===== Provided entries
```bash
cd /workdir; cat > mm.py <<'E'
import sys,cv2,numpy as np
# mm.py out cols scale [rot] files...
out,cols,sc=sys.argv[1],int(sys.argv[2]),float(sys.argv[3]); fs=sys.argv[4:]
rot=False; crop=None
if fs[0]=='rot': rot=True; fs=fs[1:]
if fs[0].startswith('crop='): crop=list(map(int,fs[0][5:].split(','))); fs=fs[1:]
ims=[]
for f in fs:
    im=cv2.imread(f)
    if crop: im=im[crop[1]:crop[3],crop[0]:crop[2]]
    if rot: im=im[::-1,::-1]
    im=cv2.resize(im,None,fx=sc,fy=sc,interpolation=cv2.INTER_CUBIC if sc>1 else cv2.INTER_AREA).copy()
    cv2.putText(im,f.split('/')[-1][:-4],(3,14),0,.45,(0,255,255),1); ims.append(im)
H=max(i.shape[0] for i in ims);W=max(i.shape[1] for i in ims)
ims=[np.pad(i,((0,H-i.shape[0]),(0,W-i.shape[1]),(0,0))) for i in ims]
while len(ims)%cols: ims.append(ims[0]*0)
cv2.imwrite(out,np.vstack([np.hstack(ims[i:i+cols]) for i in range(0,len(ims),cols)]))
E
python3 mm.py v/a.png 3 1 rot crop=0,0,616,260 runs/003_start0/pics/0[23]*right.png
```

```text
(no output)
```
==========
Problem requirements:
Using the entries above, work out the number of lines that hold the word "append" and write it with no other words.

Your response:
2